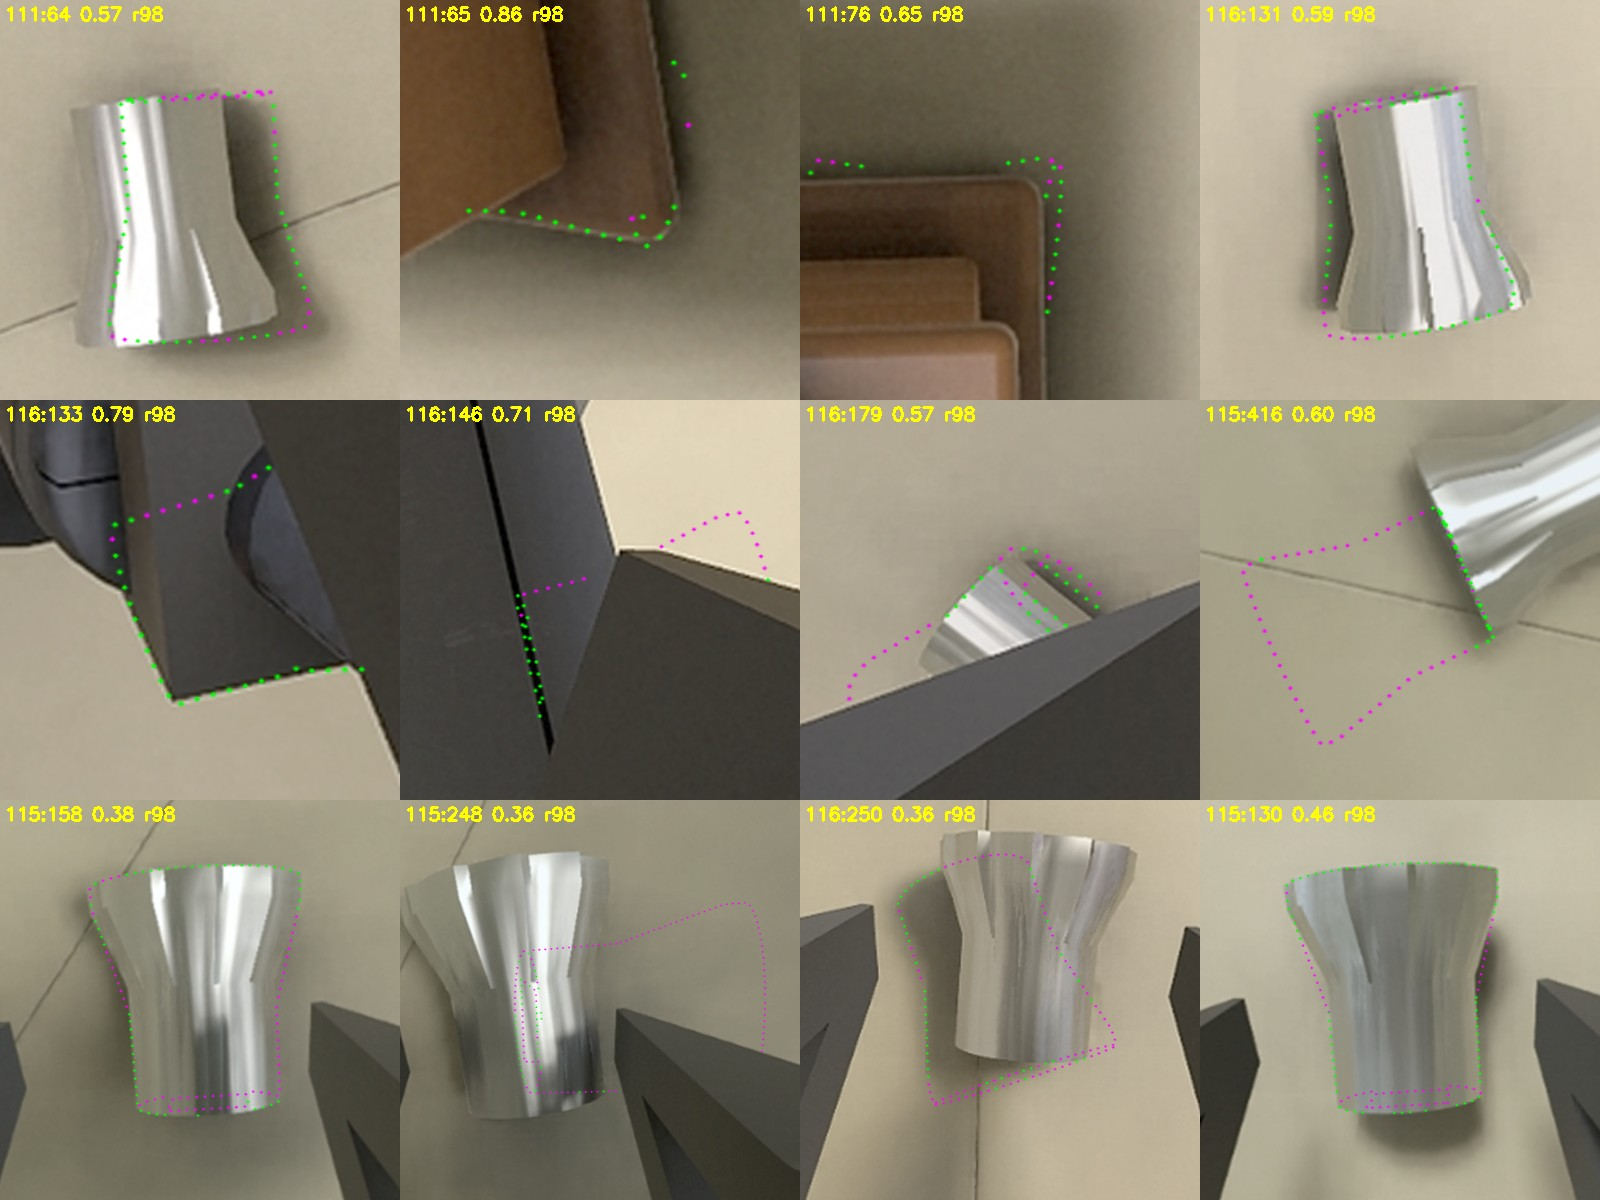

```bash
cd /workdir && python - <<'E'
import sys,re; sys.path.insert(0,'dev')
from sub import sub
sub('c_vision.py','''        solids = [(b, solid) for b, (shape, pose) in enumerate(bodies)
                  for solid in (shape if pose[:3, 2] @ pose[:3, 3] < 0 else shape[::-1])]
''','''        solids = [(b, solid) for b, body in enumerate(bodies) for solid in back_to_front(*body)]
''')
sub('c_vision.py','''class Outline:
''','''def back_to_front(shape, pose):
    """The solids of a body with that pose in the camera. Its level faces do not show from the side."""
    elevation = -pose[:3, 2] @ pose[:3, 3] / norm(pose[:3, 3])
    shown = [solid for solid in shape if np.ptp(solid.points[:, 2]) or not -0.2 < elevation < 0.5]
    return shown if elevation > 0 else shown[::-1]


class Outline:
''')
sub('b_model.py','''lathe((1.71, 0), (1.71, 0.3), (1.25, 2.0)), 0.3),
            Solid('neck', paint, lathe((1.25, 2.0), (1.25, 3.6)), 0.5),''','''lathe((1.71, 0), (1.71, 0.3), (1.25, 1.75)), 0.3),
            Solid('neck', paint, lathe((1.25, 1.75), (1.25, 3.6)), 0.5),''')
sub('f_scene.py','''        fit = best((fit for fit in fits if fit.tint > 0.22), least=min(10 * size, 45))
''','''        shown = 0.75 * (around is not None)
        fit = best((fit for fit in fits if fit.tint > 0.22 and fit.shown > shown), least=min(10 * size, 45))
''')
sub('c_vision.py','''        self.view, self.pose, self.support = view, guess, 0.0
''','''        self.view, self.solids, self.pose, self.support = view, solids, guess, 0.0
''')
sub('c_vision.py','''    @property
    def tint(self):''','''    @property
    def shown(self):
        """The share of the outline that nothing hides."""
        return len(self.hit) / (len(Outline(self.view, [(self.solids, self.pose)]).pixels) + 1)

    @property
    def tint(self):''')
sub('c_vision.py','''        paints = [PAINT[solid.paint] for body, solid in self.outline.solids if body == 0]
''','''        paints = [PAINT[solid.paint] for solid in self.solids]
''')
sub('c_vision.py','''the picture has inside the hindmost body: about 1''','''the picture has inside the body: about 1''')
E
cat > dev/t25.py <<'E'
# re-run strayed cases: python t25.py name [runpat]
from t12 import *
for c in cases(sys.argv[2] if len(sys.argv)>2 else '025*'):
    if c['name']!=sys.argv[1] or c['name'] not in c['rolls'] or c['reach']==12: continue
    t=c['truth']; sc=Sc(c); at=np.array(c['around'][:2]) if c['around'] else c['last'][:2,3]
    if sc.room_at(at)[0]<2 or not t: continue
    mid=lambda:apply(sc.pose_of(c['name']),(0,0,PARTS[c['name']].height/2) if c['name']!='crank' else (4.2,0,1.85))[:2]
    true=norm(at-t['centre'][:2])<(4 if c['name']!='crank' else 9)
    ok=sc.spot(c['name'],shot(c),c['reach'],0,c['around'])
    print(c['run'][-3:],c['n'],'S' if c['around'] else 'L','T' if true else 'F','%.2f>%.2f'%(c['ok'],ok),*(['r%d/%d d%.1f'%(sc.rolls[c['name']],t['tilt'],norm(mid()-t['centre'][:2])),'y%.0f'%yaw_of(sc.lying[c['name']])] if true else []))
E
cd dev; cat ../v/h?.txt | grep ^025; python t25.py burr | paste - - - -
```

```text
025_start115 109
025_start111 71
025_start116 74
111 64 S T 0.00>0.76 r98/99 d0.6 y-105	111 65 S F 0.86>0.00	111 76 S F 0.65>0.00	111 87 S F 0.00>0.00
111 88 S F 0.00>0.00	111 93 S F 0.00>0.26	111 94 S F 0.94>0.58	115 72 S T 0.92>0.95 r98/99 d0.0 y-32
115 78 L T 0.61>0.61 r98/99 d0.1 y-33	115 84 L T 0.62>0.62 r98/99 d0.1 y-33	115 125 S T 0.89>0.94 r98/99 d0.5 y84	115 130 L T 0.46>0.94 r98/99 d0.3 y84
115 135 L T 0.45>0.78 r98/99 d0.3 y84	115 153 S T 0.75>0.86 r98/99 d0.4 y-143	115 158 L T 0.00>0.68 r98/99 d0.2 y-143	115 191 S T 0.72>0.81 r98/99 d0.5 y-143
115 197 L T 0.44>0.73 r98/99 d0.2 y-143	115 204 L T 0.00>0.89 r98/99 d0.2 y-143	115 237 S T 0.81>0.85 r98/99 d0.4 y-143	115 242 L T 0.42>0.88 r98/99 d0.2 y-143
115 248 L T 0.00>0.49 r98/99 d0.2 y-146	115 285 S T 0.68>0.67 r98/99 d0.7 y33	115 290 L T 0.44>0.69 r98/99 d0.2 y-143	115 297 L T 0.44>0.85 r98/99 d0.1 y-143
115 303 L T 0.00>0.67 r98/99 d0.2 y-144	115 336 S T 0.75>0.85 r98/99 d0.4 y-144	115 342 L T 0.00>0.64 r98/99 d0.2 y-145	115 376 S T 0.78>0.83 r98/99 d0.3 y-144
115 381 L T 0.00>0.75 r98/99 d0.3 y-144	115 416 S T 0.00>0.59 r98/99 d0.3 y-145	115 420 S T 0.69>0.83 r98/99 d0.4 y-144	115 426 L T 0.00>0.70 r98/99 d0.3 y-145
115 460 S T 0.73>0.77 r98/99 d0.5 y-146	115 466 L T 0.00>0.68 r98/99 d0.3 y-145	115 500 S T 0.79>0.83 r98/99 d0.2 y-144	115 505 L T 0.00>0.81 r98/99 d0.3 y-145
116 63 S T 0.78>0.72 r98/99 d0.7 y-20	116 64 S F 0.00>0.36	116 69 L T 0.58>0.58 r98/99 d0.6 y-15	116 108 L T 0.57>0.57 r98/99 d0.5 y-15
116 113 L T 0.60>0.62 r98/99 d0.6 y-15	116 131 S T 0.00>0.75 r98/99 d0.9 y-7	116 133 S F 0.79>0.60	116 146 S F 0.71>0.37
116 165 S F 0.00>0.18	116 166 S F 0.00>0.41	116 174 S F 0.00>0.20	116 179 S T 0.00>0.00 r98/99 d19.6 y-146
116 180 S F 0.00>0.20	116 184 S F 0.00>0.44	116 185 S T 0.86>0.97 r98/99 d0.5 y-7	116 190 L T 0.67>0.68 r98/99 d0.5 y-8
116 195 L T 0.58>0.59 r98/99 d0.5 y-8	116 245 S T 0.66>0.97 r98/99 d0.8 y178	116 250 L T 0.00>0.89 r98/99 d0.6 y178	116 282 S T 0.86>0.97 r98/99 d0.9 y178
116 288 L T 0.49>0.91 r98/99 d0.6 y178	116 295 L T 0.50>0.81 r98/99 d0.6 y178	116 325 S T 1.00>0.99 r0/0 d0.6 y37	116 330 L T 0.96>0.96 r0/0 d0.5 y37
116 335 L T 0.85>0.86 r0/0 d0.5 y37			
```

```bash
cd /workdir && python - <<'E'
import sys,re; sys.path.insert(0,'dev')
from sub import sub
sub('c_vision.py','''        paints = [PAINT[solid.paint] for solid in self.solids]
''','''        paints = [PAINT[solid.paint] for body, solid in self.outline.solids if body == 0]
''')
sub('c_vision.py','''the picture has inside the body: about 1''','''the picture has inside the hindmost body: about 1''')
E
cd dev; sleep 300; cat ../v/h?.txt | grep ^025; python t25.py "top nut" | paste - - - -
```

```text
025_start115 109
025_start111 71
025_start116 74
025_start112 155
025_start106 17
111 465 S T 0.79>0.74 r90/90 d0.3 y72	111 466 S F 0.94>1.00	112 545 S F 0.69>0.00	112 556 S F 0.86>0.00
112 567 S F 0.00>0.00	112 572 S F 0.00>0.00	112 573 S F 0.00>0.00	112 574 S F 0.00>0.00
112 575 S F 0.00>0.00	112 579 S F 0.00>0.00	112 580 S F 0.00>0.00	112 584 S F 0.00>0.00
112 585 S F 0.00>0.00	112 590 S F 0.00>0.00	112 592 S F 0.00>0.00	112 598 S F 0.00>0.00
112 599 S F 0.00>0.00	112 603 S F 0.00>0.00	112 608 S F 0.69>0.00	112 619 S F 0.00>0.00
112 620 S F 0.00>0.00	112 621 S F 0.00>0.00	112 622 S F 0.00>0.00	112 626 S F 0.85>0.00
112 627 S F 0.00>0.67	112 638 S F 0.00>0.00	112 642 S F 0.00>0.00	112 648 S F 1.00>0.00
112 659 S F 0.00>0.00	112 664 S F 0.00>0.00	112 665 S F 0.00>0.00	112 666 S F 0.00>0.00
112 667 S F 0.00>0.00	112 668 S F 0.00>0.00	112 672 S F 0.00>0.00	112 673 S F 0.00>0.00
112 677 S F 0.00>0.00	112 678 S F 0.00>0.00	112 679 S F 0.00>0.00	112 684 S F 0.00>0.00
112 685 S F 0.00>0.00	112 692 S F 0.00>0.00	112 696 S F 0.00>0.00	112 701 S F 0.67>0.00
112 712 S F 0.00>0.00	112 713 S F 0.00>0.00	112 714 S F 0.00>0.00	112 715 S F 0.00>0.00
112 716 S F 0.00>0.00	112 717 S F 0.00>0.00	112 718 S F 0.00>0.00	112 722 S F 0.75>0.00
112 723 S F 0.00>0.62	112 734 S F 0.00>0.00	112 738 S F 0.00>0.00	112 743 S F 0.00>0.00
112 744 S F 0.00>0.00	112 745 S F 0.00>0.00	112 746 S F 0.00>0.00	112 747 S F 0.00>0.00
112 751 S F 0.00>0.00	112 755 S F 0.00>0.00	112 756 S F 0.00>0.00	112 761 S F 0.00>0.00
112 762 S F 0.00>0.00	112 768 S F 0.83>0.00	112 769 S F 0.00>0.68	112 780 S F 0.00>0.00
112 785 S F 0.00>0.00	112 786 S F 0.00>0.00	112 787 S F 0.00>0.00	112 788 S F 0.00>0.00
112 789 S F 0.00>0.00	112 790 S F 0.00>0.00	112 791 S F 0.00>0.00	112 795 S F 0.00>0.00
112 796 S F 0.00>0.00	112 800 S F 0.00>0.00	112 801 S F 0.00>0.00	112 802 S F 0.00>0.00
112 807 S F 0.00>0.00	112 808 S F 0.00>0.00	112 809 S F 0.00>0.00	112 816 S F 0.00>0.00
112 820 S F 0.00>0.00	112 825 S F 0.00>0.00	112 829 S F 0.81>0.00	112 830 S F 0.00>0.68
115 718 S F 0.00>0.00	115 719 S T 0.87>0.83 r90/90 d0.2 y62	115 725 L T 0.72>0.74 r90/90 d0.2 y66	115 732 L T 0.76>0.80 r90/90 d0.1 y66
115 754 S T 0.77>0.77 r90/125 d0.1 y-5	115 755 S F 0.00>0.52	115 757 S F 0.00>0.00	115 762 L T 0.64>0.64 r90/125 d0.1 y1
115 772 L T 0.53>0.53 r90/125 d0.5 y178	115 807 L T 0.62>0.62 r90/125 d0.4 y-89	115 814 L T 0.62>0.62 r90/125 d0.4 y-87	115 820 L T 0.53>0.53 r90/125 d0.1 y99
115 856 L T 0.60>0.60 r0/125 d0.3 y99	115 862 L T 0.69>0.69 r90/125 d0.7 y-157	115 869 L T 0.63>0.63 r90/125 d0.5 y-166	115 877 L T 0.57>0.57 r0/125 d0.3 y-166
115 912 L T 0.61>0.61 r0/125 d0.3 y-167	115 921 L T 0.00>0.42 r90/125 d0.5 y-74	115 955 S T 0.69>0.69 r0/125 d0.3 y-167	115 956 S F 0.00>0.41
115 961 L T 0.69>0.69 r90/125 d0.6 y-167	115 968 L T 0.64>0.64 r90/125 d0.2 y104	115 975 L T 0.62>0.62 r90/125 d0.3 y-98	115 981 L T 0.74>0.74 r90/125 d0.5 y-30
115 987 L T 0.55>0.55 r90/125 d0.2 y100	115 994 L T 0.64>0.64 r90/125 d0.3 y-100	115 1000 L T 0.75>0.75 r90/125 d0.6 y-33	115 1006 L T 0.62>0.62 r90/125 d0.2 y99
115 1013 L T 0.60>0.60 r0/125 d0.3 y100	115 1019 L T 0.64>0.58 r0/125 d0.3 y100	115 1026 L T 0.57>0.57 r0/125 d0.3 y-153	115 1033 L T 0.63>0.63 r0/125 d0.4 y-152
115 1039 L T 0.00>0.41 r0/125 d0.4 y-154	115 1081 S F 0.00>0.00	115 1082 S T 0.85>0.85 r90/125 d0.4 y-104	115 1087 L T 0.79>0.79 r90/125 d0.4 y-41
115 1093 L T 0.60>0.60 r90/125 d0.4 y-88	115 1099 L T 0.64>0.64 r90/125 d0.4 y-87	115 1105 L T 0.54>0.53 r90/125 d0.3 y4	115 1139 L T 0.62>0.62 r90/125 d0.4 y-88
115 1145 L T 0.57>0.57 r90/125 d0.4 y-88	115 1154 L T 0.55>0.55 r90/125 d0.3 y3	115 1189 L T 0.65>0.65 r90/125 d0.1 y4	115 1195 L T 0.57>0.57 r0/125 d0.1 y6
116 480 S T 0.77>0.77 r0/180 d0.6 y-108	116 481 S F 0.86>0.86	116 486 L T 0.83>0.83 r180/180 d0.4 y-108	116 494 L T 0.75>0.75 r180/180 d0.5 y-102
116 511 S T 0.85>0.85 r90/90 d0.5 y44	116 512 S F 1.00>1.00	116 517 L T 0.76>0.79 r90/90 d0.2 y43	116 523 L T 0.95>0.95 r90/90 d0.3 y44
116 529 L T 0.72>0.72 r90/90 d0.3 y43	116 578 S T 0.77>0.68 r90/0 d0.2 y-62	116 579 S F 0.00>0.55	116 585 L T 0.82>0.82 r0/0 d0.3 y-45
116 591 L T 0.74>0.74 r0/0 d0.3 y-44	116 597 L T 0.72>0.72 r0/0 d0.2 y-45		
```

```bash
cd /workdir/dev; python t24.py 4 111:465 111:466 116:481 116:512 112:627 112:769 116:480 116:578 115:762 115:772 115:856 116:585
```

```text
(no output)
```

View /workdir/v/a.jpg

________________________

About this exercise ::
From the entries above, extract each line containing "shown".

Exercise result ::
    shown = [solid for solid in shape if np.ptp(solid.points[:, 2]) or not -0.2 < elevation < 0.5]
    return shown if elevation > 0 else shown[::-1]
''','''        shown = 0.75 * (around is not None)
        fit = best((fit for fit in fits if fit.tint > 0.22 and fit.shown > shown), least=min(10 * size, 45))
    def shown(self):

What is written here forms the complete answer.